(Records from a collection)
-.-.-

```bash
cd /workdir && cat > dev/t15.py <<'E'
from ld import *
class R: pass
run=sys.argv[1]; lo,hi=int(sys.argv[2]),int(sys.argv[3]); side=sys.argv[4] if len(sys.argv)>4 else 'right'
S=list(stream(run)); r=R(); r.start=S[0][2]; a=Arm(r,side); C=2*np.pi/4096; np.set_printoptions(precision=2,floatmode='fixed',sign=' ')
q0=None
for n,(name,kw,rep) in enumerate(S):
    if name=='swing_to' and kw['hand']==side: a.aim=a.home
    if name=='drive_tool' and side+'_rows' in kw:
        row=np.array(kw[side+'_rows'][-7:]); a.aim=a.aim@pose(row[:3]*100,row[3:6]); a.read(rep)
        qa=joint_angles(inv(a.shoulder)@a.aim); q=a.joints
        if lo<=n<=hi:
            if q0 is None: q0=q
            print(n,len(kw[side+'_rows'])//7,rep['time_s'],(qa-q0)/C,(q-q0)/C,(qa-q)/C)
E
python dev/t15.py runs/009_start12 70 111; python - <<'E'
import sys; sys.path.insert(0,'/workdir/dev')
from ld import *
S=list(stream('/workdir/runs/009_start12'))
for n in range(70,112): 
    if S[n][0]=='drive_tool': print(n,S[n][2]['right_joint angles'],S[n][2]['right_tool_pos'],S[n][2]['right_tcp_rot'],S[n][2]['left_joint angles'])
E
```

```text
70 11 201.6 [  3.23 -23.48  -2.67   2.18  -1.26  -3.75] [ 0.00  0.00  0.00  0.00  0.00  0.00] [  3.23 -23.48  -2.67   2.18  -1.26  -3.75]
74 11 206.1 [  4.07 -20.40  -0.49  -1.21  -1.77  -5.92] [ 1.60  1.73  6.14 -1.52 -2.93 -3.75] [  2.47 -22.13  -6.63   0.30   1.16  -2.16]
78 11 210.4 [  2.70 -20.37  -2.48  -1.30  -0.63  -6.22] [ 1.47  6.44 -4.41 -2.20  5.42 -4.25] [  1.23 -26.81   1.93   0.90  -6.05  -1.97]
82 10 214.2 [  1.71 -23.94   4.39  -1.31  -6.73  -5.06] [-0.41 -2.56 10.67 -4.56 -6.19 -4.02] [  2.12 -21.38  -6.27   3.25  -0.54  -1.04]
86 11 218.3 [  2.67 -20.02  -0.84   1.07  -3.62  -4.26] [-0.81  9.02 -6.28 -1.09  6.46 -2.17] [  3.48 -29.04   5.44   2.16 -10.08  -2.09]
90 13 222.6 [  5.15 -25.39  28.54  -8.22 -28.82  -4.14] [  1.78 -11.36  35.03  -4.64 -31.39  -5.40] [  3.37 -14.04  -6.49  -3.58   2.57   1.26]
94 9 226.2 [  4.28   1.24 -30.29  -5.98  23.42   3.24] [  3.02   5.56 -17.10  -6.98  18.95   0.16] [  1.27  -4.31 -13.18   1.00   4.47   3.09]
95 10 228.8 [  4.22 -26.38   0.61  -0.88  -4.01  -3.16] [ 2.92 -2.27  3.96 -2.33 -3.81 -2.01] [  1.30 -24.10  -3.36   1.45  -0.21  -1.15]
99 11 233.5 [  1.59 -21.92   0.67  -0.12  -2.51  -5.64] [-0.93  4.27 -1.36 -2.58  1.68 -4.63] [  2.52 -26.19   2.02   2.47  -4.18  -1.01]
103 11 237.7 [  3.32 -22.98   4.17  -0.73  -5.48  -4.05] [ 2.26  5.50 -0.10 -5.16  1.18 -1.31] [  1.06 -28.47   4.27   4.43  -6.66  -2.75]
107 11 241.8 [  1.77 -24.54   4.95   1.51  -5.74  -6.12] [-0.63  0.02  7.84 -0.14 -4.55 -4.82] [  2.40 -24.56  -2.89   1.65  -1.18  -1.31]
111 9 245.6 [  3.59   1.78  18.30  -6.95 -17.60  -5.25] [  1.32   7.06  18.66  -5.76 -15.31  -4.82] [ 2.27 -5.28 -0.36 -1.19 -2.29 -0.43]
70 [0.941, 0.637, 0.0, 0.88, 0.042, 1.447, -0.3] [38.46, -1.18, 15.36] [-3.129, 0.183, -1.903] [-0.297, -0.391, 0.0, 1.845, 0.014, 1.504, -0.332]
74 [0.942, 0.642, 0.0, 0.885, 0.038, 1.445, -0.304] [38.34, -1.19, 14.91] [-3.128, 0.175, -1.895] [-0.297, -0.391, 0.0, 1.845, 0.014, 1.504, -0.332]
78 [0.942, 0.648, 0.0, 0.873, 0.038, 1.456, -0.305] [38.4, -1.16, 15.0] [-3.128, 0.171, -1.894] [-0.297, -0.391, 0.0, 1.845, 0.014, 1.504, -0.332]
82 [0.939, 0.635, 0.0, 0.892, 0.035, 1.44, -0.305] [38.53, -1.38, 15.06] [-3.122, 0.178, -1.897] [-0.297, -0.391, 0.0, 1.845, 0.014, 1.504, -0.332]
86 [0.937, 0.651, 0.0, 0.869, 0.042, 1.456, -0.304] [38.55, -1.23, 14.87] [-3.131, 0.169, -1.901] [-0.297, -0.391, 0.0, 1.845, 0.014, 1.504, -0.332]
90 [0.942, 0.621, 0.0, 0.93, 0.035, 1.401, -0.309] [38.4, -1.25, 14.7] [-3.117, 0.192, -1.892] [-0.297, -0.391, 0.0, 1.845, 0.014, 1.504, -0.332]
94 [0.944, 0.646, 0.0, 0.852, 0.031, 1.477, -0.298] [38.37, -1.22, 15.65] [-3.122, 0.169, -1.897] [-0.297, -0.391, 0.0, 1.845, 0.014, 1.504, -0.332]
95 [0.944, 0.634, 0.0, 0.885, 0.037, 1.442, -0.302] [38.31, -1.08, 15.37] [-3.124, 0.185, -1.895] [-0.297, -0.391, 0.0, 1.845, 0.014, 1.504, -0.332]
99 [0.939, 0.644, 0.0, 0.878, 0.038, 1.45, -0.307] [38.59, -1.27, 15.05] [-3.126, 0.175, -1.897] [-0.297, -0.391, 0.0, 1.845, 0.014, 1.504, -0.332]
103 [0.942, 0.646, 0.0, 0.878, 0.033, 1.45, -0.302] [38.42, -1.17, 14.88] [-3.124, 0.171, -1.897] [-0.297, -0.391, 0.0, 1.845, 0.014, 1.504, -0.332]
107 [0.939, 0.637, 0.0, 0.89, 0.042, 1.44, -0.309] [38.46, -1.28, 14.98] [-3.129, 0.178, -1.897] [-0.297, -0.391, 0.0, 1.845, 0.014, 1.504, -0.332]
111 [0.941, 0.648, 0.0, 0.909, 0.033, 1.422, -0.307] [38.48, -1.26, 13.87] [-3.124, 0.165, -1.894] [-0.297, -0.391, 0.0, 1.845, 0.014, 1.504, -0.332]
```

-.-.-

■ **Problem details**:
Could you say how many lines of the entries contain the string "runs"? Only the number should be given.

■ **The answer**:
2